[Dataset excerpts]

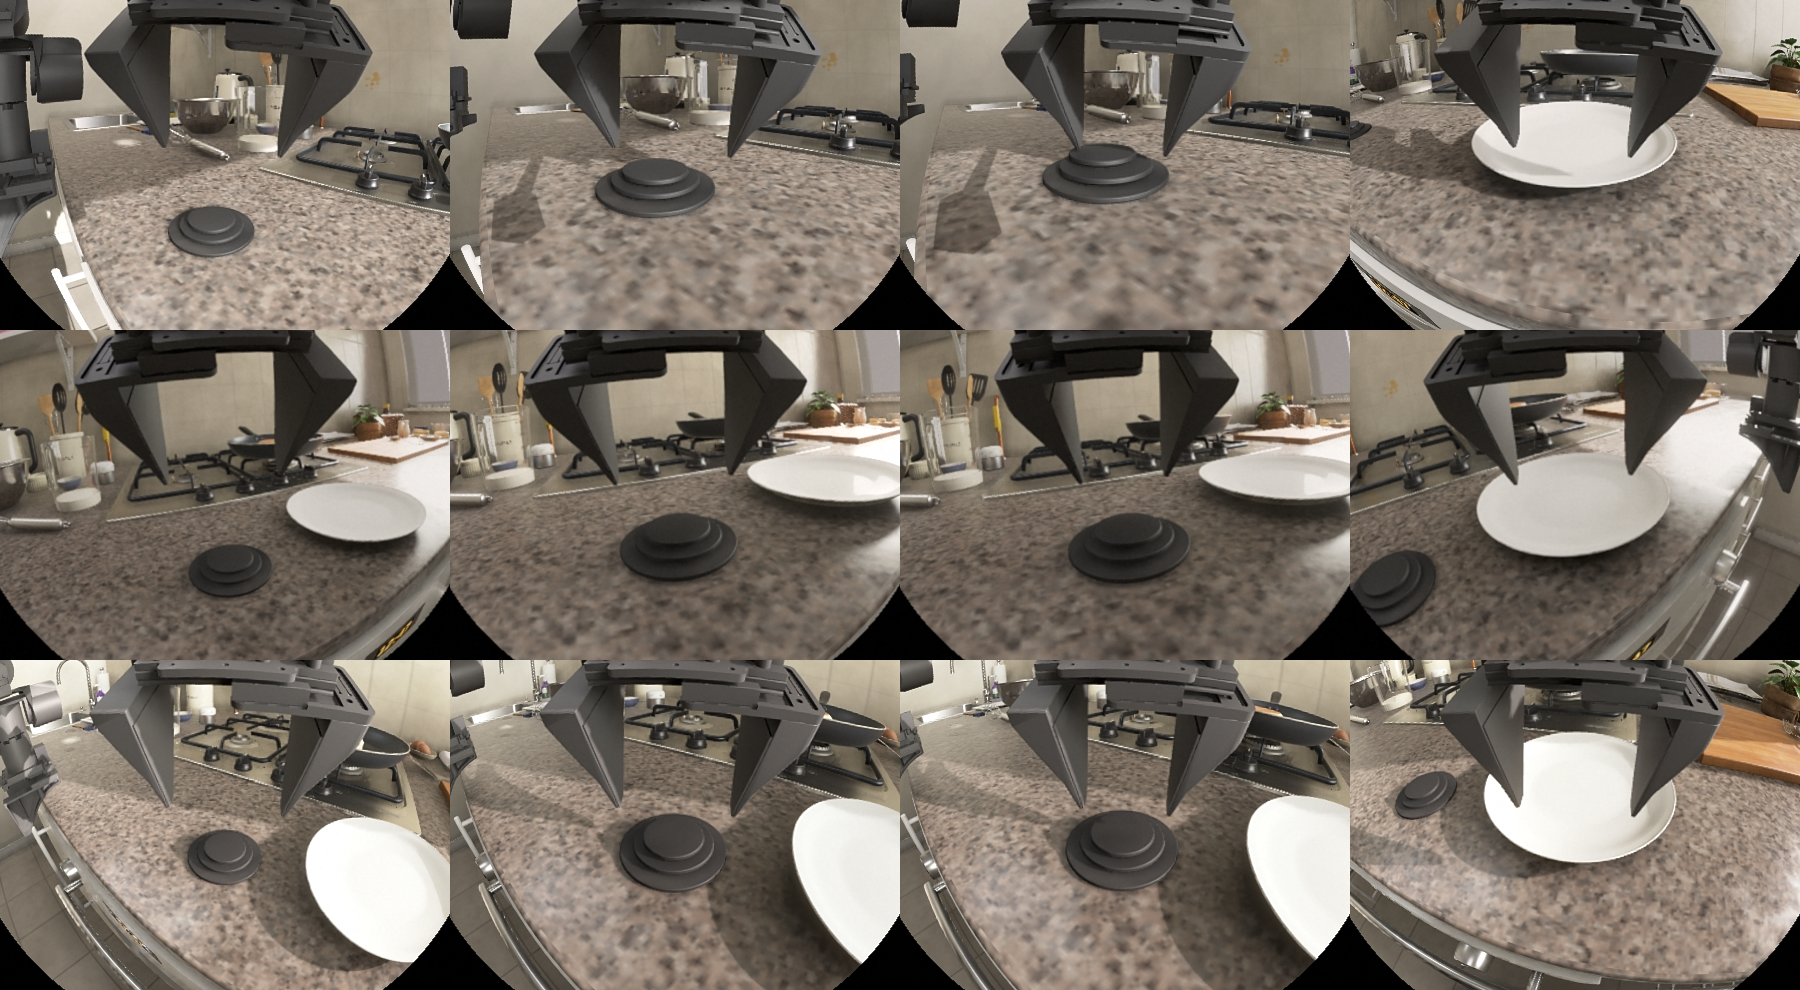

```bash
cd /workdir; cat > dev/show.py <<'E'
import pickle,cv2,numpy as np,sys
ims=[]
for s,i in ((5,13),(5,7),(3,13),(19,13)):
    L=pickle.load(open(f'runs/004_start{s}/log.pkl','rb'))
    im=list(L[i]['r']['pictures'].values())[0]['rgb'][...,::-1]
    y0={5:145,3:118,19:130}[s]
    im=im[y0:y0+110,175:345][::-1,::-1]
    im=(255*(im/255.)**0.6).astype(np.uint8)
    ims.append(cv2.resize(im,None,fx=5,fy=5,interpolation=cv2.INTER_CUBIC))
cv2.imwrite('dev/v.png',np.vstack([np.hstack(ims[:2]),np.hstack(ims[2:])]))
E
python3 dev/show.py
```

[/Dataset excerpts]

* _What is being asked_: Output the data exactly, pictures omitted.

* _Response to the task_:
```bash
cd /workdir; cat > dev/show.py <<'E'
import pickle,cv2,numpy as np,sys
ims=[]
for s,i in ((5,13),(5,7),(3,13),(19,13)):
    L=pickle.load(open(f'runs/004_start{s}/log.pkl','rb'))
    im=list(L[i]['r']['pictures'].values())[0]['rgb'][...,::-1]
    y0={5:145,3:118,19:130}[s]
    im=im[y0:y0+110,175:345][::-1,::-1]
    im=(255*(im/255.)**0.6).astype(np.uint8)
    ims.append(cv2.resize(im,None,fx=5,fy=5,interpolation=cv2.INTER_CUBIC))
cv2.imwrite('dev/v.png',np.vstack([np.hstack(ims[:2]),np.hstack(ims[2:])]))
E
python3 dev/show.py
```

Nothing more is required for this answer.